One of the studies reveals nonetheless that when adolescents receive a kidney from one of their parents, conflicts frequently arise, as perceived by the recipient (30). Other studies dealing with child-parent donation in isolation report a positive outcome, but here the children are younger, or their points of view are not reported (24, 25, 31).

A number of authors point out that family dynamics have a bearing on the outcome when a known, living donor is used. Good relationships appear to tend to improve, while poor or unbalanced relationships more often deteriorate. It is therefore important that the relationship between potential donor and recipient be examined before transplantation takes place. Perhaps greater efforts should be made to identify donor-recipient pairs with a high risk of developing a poorer relationship after the transplantation. It is essential that donor and recipient are informed that relational conflict may develop after donation, and that they have the opportunity to discuss this afterwards. Oslo University Hospital Rikshospitalet’s information brochure for kidney donors takes up this subject (33).

As the data available are limited, the literature that is included does not provide adequate answers to how an unsuccessful transplantation affects a relationship.

Many will feel that it is impossible to reciprocate in purely material or financial terms for a kidney. Nevertheless, this review shows that there is a great sense of reciprocation. The donor gives away a kidney, but also gets something back: the joy that the recipient’s health and quality of life improves, the recipient’s gratitude, and the joy of giving. The studies that have been reviewed recount more about the donors’ experiences than about the recipients’. This can give an unbalanced picture. More empirical data is needed, based on a comparison of donors’ and recipients’ experience of the transplantation process and how it affects their relationship. It would also be of interest to find out more about young recipients’ experiences when a parent is the donor, and in general what type of relationships are most prone to be negatively affected by transplantation.

A number of studies show that, on balance, the quality of life of donors is higher than that of the general population.
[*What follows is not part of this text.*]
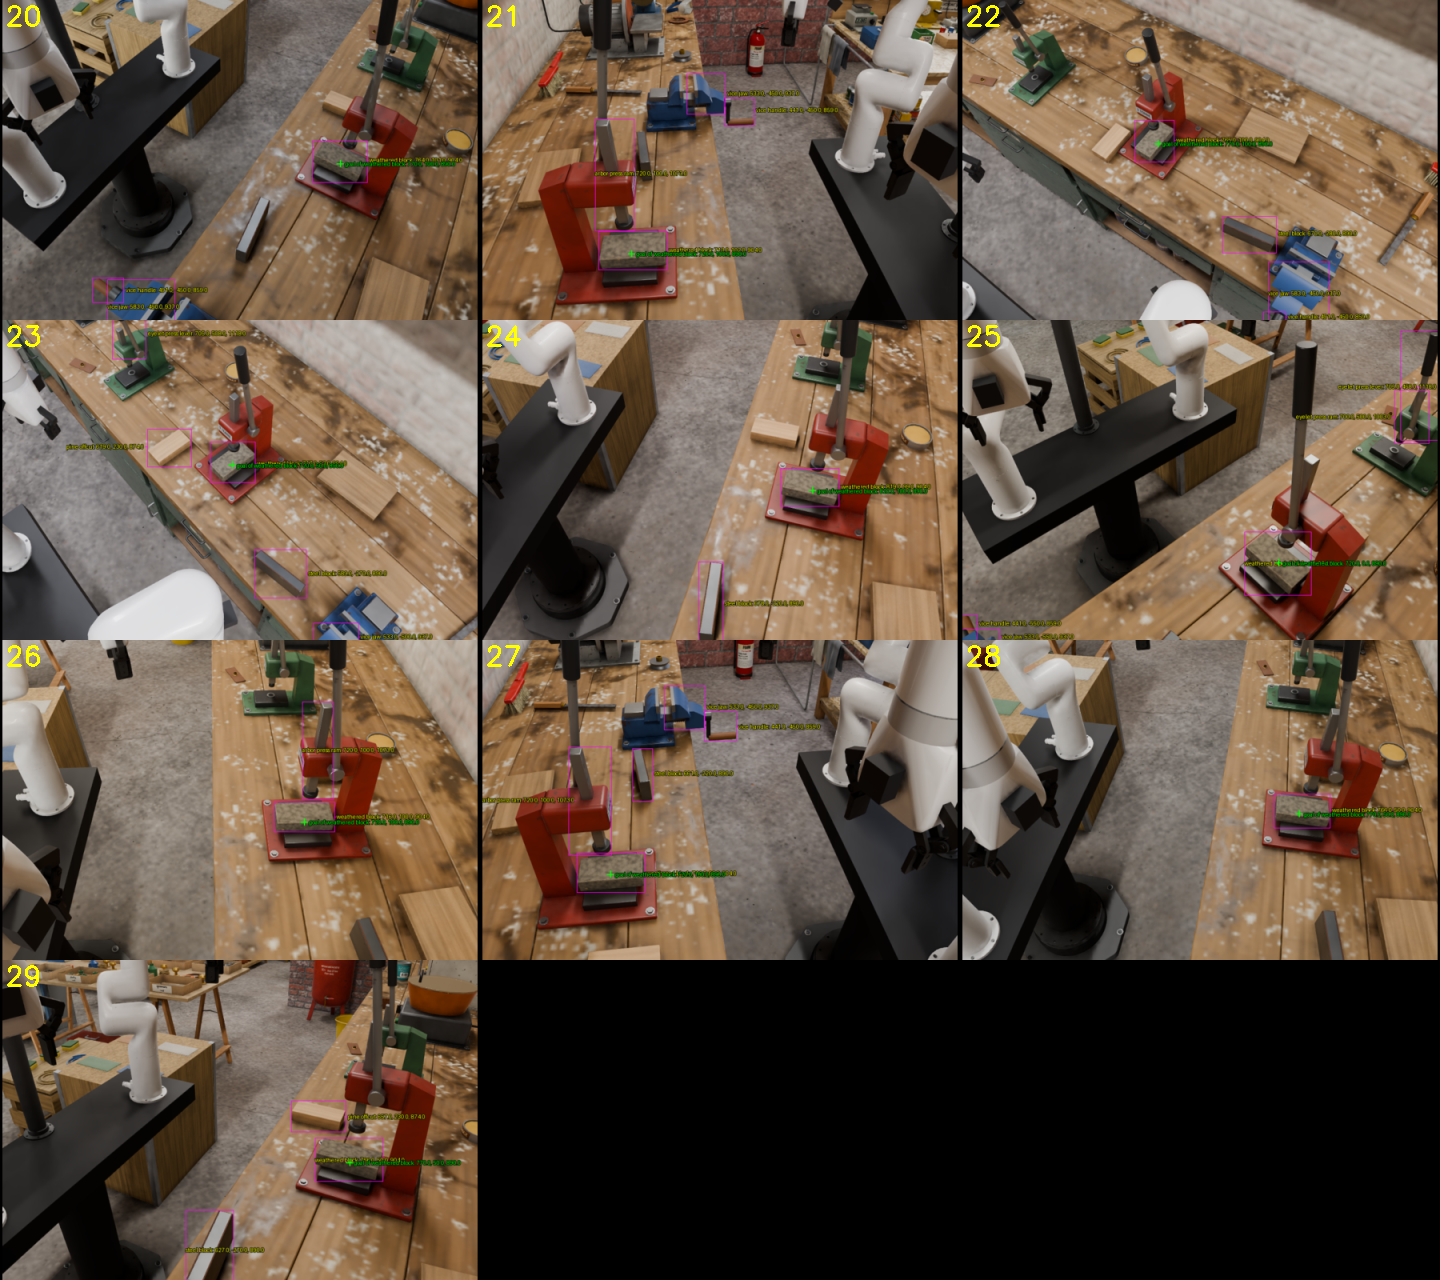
This is hardly a result of the donation in itself, but rather a prerequisite for it. At the same time, there is reason to believe that persons with a higher quality of life will also have the resources to maintain and nurture good relations with those around them.

There is a low response rate in some studies, and the possibility cannot be excluded that selection skewness may have resulted in a more positive picture than the reality of the situation (28, 29, 32). It may be easier to say no to participating if there have been problems along the way. In a few studies, one cannot be sure that the respondents were able to speak freely, as the interviews were carried out with both recipient and donor present at the same time (20, 24). Apart from that, the response rate was good on the whole, and anonymity well protected in the studies that were reviewed.

The studies that deal with the relationship between donor and recipient are few, limited in scope and stem from cultures that have widely different family and gift-exchange traditions. The absence of evidence of an effect must not be interpreted as evidence of the absence of the effect. The results must therefore be interpreted with caution.


The literature shows that in the great majority of cases, the relationship between donor and recipient is unchanged or improved after kidney transplantation where a living, known donor is used. Use of a living donor must be viewed as advantageous; it has little effect on the donor’s quality of life and substantially improves the recipient’s physical and mental health. It is very important to identify donor-recipient pairs who have a high risk of developing a more complicated relationship with one another after donation, and in these cases to consider an alternative solution in order to prevent potential conflicts.